Set up the commit-msg hook

Gerrit associates commits to CLs based on a Change-Id: tag in the commit message. Each push with commits with a Change-Id: will update the corresponding CL.

To add the commit-msg hook that will automatically add a Change-Id: to your commit messages, run the following commands:

f="$(git rev-parse --git-dir)/hooks/commit-msg"
mkdir -p "$(dirname "$f")"
curl -Lo "$f" https://gerrit-review.googlesource.com/tools/hooks/commit-msg
chmod +x "$f"

Gerrit helpfully reminds you of that command if you forgot to set up the hook before pushing commits.

Upload changes

Then push your commits using git cl upload as described above (or approximately equivalently, git cl presubmit && git push origin HEAD:refs/for/main). Each commit becomes one CL, so this is the best way to upload stacks of changes.

When code reviewer asks for changes, you can amend the commit(s) any way you want (e.g. git commit --amend for a single commit or git commit --fixup=HASH and git rebase -i --autosquash main for multiple). Then, run the same git cl upload command.

Uploading: Squash Workflow (Chromium-style, one branch = one CL)

In order to get a more Chromium style workflow (git cl upload --squash), there are couple changes needed.

  1. Verify there is NOT a .git/hooks/commit-msg hook set up. (If you have one, just moving it to a commit-msg.bak will suffice.)

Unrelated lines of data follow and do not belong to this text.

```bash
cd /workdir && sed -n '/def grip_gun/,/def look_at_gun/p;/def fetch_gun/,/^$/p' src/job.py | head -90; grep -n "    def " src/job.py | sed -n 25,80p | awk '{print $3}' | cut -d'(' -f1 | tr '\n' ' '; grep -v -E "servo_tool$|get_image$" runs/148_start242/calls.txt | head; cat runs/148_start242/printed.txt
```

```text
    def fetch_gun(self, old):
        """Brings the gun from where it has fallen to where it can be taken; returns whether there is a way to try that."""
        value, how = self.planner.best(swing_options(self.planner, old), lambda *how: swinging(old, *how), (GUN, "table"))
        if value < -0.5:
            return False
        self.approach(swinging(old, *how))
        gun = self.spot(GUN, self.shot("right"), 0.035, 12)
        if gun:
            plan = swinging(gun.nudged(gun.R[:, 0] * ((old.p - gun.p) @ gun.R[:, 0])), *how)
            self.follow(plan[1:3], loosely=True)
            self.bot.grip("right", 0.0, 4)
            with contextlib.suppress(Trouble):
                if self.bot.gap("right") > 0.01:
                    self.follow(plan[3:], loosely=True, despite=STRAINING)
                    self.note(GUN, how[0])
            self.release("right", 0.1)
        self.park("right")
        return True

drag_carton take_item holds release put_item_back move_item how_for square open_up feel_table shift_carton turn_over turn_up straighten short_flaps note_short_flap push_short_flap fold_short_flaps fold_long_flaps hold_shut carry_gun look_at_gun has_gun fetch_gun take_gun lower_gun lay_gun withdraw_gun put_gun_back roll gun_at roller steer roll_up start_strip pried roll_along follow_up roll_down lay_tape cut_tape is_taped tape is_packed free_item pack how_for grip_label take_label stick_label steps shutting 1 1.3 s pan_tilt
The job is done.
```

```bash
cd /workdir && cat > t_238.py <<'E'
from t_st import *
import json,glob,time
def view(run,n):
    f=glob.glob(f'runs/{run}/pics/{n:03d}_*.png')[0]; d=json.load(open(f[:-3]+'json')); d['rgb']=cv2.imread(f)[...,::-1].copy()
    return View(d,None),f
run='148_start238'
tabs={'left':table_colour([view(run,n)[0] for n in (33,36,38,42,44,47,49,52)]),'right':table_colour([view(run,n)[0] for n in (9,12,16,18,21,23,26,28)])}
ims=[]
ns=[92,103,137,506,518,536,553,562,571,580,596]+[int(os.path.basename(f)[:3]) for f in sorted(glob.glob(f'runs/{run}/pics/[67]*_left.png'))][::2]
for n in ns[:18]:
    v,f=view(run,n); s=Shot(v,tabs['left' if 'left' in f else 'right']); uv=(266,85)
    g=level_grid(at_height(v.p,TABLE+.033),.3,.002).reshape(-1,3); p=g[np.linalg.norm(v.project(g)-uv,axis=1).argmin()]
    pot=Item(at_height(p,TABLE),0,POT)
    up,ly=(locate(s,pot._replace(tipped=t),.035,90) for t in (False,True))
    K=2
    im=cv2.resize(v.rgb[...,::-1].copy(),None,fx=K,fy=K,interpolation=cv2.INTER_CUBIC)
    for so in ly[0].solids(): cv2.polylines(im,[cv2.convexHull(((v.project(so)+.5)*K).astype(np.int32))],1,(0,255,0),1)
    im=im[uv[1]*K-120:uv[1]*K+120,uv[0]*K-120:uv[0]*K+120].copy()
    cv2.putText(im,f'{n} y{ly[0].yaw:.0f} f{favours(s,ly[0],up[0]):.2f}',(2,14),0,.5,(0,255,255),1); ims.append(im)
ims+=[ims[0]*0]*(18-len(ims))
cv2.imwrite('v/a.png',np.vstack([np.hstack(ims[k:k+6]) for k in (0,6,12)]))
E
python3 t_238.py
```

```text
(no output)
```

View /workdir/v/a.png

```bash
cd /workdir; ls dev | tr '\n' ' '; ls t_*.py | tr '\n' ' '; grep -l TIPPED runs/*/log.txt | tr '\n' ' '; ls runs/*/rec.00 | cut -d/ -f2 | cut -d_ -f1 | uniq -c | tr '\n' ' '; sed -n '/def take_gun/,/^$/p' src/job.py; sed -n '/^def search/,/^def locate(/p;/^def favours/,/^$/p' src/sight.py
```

  2. Add override-squash-uploads = true to the gerrit section of your .git/config file, if you haven't done so globally already:

    git config --bool gerrit.override-squash-uploads true
    

With those changes, a Commit-Id should not be automatically appended to your CLs and git cl upload (not git push) must be used to push changes to Gerrit. During code review you can commit to your branch as usual, no need to amend.

This will also allow git cl status to work as expected without having to specifically set the issue number for the branch.